Felipe de Edimburgo ha vivido muchas vidas en sus casi cien años sobre la faz de la tierra. Precursor de la campechanía, supo sobreponerse a los problemas políticos de su infancia griega, a la frágil salud y la esquizofrenia de su madre y a los rigores de una corte como la inglesa, muy dada a hacerle la vida imposible a todos los recién llegados.
El querido tío Philip, como era conocido por la Familia Real española, con la que estaba emparentado a través de la reina Sofía, supo crearse su personaje al margen de las idas y venidas por los pasillos de Buckingham. Con una bien ganada fama de bocazas, el marido de Isabel II ejerció de mediador entre las distintas facciones de los Windsor y se ganó el respeto de la opinión pública al ejercer como tutor de Guillermo y Enrique cuando se quedaron sin su madre, Diana de Gales, en plena adolescencia. A ellos supo darles el cariño y la compañía de la que no disfrutaron sus hijos.

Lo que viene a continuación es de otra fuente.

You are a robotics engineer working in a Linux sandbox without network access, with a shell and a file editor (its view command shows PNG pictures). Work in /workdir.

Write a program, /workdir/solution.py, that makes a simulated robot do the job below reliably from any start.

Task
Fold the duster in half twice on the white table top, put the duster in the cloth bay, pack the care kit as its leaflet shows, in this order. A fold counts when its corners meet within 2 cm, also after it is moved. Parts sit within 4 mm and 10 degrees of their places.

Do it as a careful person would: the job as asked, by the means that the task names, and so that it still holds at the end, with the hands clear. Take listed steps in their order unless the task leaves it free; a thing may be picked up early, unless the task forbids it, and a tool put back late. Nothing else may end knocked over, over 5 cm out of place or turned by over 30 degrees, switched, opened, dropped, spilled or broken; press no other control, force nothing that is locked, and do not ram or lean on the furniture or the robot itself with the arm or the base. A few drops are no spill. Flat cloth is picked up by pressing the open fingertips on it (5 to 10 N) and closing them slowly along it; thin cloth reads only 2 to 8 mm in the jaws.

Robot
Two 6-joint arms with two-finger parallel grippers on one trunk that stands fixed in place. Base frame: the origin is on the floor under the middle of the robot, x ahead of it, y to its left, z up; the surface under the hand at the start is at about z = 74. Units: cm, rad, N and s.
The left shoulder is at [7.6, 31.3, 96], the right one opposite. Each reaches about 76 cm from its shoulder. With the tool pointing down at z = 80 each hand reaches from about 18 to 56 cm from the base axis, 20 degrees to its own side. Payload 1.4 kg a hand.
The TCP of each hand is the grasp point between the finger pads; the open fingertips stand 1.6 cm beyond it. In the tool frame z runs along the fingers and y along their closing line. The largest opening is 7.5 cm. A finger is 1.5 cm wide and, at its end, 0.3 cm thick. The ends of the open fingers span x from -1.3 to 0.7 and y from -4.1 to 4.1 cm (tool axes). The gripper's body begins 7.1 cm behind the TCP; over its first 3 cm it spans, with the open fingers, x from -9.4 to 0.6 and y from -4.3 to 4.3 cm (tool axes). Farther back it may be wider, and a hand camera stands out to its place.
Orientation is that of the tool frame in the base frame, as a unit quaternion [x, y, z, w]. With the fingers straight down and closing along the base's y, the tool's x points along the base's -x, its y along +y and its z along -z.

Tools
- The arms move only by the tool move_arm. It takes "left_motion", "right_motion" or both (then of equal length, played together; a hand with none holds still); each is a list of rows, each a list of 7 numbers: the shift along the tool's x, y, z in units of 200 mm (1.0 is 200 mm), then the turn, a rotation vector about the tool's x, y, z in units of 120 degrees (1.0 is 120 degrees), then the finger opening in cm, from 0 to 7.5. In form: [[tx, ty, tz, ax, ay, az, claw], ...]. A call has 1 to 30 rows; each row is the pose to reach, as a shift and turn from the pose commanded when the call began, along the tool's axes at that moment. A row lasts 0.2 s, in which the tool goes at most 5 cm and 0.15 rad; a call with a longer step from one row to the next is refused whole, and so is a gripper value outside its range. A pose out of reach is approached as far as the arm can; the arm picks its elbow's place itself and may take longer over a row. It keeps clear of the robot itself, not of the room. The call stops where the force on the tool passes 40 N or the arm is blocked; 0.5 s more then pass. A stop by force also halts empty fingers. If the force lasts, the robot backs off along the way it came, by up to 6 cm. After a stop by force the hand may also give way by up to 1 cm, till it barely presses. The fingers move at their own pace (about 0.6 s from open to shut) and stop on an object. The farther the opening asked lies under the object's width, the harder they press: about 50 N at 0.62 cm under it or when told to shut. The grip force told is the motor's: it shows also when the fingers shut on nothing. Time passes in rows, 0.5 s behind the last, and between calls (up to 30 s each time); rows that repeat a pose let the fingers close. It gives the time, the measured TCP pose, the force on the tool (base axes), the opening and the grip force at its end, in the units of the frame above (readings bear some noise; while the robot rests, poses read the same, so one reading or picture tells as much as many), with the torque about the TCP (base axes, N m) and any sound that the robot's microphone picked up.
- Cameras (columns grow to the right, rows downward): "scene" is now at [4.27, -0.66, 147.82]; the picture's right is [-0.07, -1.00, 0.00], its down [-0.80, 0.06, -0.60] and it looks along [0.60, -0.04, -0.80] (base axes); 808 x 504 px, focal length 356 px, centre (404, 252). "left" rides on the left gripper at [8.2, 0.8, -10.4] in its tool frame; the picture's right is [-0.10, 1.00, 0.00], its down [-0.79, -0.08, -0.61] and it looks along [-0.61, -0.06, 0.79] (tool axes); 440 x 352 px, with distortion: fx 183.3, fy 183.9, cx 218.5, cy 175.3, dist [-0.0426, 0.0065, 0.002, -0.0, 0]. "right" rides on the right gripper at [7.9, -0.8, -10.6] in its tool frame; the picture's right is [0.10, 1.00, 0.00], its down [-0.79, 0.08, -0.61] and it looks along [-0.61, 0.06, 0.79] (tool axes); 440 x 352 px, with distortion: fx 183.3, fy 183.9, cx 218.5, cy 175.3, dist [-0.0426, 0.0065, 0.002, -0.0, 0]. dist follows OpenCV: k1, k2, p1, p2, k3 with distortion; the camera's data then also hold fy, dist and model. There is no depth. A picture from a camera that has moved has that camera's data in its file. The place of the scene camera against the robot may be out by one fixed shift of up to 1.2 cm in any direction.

Con el nada despreciable registro de 73 años casado, se retiró de la vida pública hace poco más de un trienio, pero nadie en el Reino Unido ha olvidado su forma singular de mantener sus viejas costumbres, con un lenguaje que en los actuales parámetros no superaría el análisis de los guardianes de la ortodoxia y los ofendiditos por sus tintes machistas e incluso xenófobos.
Felipe fue lo que se dice un profesional. Supo cambiar con los tiempos y convertirse en un adalid de la ciencia en un entorno en el que las tradiciones y el pasado se imponen casi siempre al futuro. Isabel II lo echará mucho de menos. Pero no será la única.